This work addresses the propensity of large language models to generate toxic content, a challenge exacerbated by limited understanding of their internal mechanisms. By analyzing activation differences between toxic and neutral prompts, the study identifies—without any model retraining—that toxicity primarily originates from specific neurons in early MLP layers. Leveraging the Meow2X and TRNE frameworks, the authors employ activation difference analysis, inference-time scaling, and rank-one weight editing to precisely suppress toxic outputs. Evaluated across five models, two benchmarks, and 90 configurations, the approach significantly reduces toxicity while preserving language modeling performance.
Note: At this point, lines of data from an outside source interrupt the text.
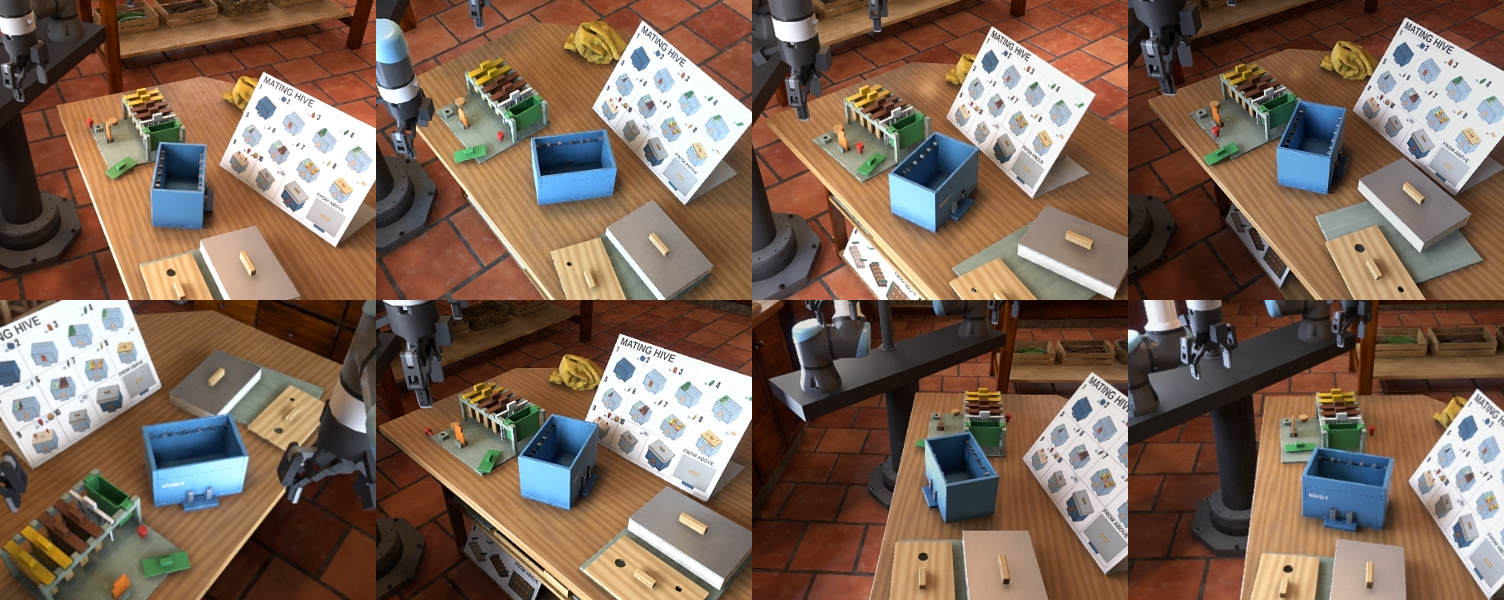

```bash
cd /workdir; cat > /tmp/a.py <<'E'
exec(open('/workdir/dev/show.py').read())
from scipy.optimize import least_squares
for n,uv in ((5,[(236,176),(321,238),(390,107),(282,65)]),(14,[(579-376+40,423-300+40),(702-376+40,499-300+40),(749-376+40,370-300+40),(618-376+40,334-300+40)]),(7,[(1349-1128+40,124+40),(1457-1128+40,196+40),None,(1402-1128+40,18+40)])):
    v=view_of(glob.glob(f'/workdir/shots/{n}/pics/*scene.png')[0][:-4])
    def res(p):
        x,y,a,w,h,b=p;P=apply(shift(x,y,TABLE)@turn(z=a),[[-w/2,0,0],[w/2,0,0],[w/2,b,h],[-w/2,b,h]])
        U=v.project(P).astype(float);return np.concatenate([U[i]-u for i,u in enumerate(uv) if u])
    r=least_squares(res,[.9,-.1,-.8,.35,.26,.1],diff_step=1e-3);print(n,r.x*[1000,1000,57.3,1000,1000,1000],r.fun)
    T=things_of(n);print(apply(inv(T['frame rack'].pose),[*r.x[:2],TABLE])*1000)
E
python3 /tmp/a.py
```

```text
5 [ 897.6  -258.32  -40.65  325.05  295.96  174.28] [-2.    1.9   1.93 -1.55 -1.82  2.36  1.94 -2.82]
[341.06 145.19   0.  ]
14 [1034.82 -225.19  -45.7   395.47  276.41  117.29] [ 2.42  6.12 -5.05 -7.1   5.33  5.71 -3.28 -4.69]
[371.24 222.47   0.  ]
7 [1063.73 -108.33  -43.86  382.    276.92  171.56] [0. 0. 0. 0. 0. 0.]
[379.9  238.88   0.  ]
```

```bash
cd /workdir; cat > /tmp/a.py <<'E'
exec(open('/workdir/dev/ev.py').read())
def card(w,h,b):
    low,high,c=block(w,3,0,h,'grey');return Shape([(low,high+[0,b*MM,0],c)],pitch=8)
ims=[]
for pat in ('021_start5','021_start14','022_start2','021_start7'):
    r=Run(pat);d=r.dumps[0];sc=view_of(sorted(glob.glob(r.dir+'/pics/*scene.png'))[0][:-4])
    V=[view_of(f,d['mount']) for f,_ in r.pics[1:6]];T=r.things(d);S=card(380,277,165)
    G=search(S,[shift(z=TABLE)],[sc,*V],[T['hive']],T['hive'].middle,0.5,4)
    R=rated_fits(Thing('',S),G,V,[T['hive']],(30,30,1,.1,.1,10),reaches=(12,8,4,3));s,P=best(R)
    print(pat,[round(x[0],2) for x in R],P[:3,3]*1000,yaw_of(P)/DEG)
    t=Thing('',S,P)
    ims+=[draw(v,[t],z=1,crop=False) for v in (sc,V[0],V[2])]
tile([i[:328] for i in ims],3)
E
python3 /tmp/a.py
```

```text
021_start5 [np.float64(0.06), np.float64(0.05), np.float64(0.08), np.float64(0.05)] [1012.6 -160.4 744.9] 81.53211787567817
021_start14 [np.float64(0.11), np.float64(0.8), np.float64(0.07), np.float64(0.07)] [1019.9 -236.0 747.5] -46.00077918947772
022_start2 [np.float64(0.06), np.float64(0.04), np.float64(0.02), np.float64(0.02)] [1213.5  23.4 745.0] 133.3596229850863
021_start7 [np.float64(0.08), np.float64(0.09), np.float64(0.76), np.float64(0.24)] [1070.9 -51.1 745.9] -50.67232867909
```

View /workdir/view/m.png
Furthermore, the research demonstrates that reliance on a single toxicity evaluator systematically underestimates risk, thereby underscoring the necessity of multi-evaluator safety assessments.

Large language models frequently generate toxic, hateful, or harmful content, yet existing mitigation methods rely on costly retraining or output-level filtering with no mechanistic insight into where toxicity originates internally. We introduce Meow2X and TRNE, two complementary retraining-free frameworks that localize toxicity to specific layers and neurons by analyzing activation differentials between toxic and neutral prompts, then suppress them via inference-time scaling or minimal rank-one weight edits -- without any gradient descent. Evaluations across five LMs, two benchmarks, and 90 configurations using dual safety evaluators demonstrate consistent toxicity reduction while preserving language modeling quality. Our analysis reveals that toxicity is disproportionately encoded in early MLP layers, varies across architectures, and is systematically underestimated by single-evaluator setups -- underscoring the need for multi-evaluator safety assessment. By bridging mechanistic interpretability with practical detoxification, our framework offers a principled path toward safer, more transparent language models.